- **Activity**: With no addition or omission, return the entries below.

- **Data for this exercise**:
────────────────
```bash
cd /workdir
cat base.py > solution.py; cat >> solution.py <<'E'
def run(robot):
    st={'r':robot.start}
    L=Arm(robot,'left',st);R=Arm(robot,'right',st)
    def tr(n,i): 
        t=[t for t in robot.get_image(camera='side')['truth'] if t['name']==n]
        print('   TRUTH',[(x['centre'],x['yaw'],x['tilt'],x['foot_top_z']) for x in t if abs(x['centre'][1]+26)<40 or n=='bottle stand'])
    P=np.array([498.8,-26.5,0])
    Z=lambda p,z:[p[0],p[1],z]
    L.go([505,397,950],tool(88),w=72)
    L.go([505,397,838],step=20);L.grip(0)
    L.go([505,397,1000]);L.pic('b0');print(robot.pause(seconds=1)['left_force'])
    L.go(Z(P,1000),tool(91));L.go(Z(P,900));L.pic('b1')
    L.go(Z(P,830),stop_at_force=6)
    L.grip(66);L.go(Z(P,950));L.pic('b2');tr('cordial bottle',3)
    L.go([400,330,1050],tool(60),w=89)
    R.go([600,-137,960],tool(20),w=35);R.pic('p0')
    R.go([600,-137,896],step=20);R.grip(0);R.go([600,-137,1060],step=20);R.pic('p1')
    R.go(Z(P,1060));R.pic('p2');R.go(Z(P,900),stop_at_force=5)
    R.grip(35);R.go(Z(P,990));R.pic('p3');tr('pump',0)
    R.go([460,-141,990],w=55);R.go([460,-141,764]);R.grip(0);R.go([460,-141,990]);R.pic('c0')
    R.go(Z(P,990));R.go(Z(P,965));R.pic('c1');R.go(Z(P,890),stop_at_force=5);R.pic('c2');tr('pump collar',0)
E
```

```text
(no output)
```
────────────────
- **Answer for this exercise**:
```bash
cd /workdir
cat base.py > solution.py; cat >> solution.py <<'E'
def run(robot):
    st={'r':robot.start}
    L=Arm(robot,'left',st);R=Arm(robot,'right',st)
    def tr(n,i): 
        t=[t for t in robot.get_image(camera='side')['truth'] if t['name']==n]
        print('   TRUTH',[(x['centre'],x['yaw'],x['tilt'],x['foot_top_z']) for x in t if abs(x['centre'][1]+26)<40 or n=='bottle stand'])
    P=np.array([498.8,-26.5,0])
    Z=lambda p,z:[p[0],p[1],z]
    L.go([505,397,950],tool(88),w=72)
    L.go([505,397,838],step=20);L.grip(0)
    L.go([505,397,1000]);L.pic('b0');print(robot.pause(seconds=1)['left_force'])
    L.go(Z(P,1000),tool(91));L.go(Z(P,900));L.pic('b1')
    L.go(Z(P,830),stop_at_force=6)
    L.grip(66);L.go(Z(P,950));L.pic('b2');tr('cordial bottle',3)
    L.go([400,330,1050],tool(60),w=89)
    R.go([600,-137,960],tool(20),w=35);R.pic('p0')
    R.go([600,-137,896],step=20);R.grip(0);R.go([600,-137,1060],step=20);R.pic('p1')
    R.go(Z(P,1060));R.pic('p2');R.go(Z(P,900),stop_at_force=5)
    R.grip(35);R.go(Z(P,990));R.pic('p3');tr('pump',0)
    R.go([460,-141,990],w=55);R.go([460,-141,764]);R.grip(0);R.go([460,-141,990]);R.pic('c0')
    R.go(Z(P,990));R.go(Z(P,965));R.pic('c1');R.go(Z(P,890),stop_at_force=5);R.pic('c2');tr('pump collar',0)
E
```

```text
(no output)
```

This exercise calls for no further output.